Diario di un corpo #7 – Camminare II

Camminare
Adesso fanno un passo…

La posizione eretta è una questione di instabilità. È un equilibrio precario in costante aggiustamento.
Ognuno degli esempi che ho citato sul modo di camminare in un post precedente, manifesta un tentativo per limitare questa precarietà. Qualcosa rimane fisso, stabile e sicuro; a scapito, però, di altre possibilità di movimento.
Quando l’atteggiamento corporeo è meno rigido e fisso, l’equilibrio è maggiormente instabile e in costante aggiustamento, una maggiore eleganza e leggerezza nei movimento è assicurata.(¹)

Non sappiamo se esiste una camminata al tempo stesso teoricamente “corretta” e realisticamente applicabile, ciò che possiamo fare è conoscere meglio il proprio modo di camminare, metterlo in discussione, osservarlo, e trovare dei modi via via più semplici, meno dispendiosi e più raffinati per muoverci.
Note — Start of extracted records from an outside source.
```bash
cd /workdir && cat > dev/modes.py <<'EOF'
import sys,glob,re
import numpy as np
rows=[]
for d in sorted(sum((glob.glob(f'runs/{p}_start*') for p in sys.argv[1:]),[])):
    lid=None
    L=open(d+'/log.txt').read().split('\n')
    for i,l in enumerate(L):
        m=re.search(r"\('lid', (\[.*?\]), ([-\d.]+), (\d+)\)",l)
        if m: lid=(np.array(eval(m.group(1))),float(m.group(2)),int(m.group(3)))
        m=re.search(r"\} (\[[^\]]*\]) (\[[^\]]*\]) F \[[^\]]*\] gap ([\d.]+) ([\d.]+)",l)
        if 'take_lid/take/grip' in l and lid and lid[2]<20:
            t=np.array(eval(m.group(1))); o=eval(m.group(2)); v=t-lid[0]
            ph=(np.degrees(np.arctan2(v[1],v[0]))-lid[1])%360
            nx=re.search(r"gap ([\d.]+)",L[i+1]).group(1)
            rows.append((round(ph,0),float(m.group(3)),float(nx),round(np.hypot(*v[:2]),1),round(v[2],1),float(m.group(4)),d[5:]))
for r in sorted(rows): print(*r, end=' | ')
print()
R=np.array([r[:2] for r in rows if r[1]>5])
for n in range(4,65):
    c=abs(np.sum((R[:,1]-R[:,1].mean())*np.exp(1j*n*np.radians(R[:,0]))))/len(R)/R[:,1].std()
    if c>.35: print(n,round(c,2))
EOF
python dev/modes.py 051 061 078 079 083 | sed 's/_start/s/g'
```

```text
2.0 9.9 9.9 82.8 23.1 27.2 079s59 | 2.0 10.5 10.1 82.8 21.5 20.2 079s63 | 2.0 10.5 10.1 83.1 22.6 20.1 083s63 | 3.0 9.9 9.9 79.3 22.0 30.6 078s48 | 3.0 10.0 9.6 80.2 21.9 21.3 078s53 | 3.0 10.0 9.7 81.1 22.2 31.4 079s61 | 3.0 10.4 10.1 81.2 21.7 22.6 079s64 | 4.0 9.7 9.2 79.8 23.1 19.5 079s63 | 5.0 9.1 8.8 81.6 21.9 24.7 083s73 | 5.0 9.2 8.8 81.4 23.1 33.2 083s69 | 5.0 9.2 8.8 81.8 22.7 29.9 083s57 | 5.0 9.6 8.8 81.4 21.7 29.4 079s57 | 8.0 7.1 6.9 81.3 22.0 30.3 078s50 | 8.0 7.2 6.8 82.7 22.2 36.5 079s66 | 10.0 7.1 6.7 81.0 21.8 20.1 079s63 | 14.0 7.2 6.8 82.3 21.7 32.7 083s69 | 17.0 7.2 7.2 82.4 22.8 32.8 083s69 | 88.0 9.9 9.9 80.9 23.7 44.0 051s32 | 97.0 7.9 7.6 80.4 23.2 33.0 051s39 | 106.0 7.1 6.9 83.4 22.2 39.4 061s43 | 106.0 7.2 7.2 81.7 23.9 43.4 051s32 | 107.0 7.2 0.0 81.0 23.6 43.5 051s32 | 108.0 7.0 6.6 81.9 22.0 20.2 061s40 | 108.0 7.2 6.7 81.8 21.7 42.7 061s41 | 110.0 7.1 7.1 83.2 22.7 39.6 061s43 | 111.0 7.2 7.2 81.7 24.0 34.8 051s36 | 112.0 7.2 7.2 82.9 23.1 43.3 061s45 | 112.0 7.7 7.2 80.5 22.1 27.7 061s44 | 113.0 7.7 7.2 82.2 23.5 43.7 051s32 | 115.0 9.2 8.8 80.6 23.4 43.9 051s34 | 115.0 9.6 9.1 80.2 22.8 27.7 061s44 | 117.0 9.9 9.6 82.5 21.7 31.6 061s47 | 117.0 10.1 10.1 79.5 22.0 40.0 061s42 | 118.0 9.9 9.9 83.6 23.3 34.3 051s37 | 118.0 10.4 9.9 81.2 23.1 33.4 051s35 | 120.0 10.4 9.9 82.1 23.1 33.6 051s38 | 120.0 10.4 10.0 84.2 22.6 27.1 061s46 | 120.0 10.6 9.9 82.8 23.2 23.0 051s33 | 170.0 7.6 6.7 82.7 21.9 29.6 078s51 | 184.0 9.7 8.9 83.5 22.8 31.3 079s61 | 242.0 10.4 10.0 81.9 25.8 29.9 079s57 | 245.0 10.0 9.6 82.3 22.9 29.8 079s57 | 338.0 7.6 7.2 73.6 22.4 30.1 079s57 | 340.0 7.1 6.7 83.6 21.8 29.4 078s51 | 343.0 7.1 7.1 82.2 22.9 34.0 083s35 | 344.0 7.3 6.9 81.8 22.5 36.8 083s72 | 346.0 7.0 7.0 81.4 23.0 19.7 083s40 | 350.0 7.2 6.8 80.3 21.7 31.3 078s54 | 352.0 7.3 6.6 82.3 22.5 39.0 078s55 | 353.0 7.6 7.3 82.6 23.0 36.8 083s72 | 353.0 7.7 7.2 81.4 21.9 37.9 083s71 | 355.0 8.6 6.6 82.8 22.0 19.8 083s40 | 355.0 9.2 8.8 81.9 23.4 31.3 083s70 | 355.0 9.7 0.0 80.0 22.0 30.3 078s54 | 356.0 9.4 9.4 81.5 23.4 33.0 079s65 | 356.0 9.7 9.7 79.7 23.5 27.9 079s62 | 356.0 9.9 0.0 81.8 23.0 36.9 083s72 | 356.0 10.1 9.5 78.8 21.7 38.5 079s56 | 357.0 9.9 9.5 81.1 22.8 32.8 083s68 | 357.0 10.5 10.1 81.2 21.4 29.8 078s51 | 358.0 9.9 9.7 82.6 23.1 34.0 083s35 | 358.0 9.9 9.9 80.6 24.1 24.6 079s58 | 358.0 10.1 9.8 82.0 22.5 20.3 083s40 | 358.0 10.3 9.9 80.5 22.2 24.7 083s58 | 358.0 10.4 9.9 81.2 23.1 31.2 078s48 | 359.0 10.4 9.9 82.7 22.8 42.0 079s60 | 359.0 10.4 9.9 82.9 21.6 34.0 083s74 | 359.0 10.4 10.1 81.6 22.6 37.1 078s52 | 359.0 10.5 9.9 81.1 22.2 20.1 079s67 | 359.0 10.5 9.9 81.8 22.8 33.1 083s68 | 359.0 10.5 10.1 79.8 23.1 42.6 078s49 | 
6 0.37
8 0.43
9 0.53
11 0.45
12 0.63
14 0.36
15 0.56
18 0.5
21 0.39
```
Così ricordo i primi esperimenti che ho fatto sul tema, da proporre a chiunque abbia voglia:

Provate a trovare un modo di stare in piedi che non abbia le ginocchia né iper-estese, né troppo piegate. Cercate di trovare una relativa comodità, magari dopo aver fatto qualche saltello.

Poi sbilanciatevi in avanti, immaginando di avere un comodissimo materasso sul quale ci si può totalmente lasciare andare e cadere di faccia. Sporgetevi inizialmente come una torre pendente (senza piegarsi al centro come per fare un inchino, ma piegandosi alle caviglie), di poco e senza perdere la verticalità, per poi tornare alla posizione di partenza.
Fate un po’ di oscillazioni, lentamente.
Dopo almeno 4 o 5 lentissime oscillazioni provate a farne una più ampia: per non cadere sarà necessario portare un piede in avanti.
Ecco compiuto un passo nel modo più economico possibile?
Ora potete continuare a sbilanciarvi; e per non cadere, di nuovo sarà necessario portare l’altro piede davanti.(²)

Per rendere il tutto più umano e meno da equilibrista annoiato: una volta che un piede raccoglie il peso, poi può diventare un utile strumento di spinta nei confronti del pavimento. Immaginate di trascinare e far scorrere il pavimento indietro, come un tapis-roulant.
Al tempo stesso c’è da spingere delicatamente non solo all’indietro, ma anche contro il pavimento, verso il basso: per rimanere alti, regali.
Mentre si procede così, l’anca si “apre” davanti. Cioè quando il piede rimane indietro, e spinge, l’inguine si allunga. Le ginocchia non si distendono mai completamente.

Le gambe, come diceva il dr. Feldenkrais, sono come delle ruote che portano a spasso una parte superiore del corpo leggermente sbilanciata in avanti.

Può sembrare una forzatura coltivare intenzionalmente determinate immagini mentre si svolge un’attività tanto naturale come camminare.  Ed effettivamente lo è. Però è anche vero che ci muoviamo comunque secondo immagini di movimento, solo che tendenzialmente le abbiamo dimenticate e le diamo per scontate, e agiscono quindi inconsciamente. Quando si manifestano è sempre una bella scoperta. Quindi non basta darsi istruzioni e comandi, se non vengono trasformati in informazioni.

Per quanto quelle esposte siano indicazioni parziali, possono risultare interessanti.
Una curiosità: se propongo esplorazioni come queste prima di una lezione Feldenkrais, spesso sembrano quasi irricevibili e difficili da applicare. Dopo la lezione, invece, è tutta un’altra faccenda.

____

(1) Quando manteniamo fissa una parte di noi, questa cambia il rapporto che ha con le altre. Perde la funzione di collegamento, fa in misura minore da tramite. Diminuisce la sua possibilità di essere al servizio del movimento. Al contrario, sono le altre parti che devono riorganizzarsi in funzione di quella parte tenuta ferma.

(2) Quando ero ancora studente in formazione Feldenkrais, ricordo che durante una sorta di pellegrinaggio di 5 giorni che feci dalle parti di Rieti fino a Roma, con uno zaino piuttosto pesante per me, mi tornò per la prima volta utilissima questa idea di sbilanciarmi in avanti e poter sfruttare meglio l’inerzia del movimento. Lo zaino così non diventava più leggero, ma smetteva, per quanto possibile, di essere un fardello.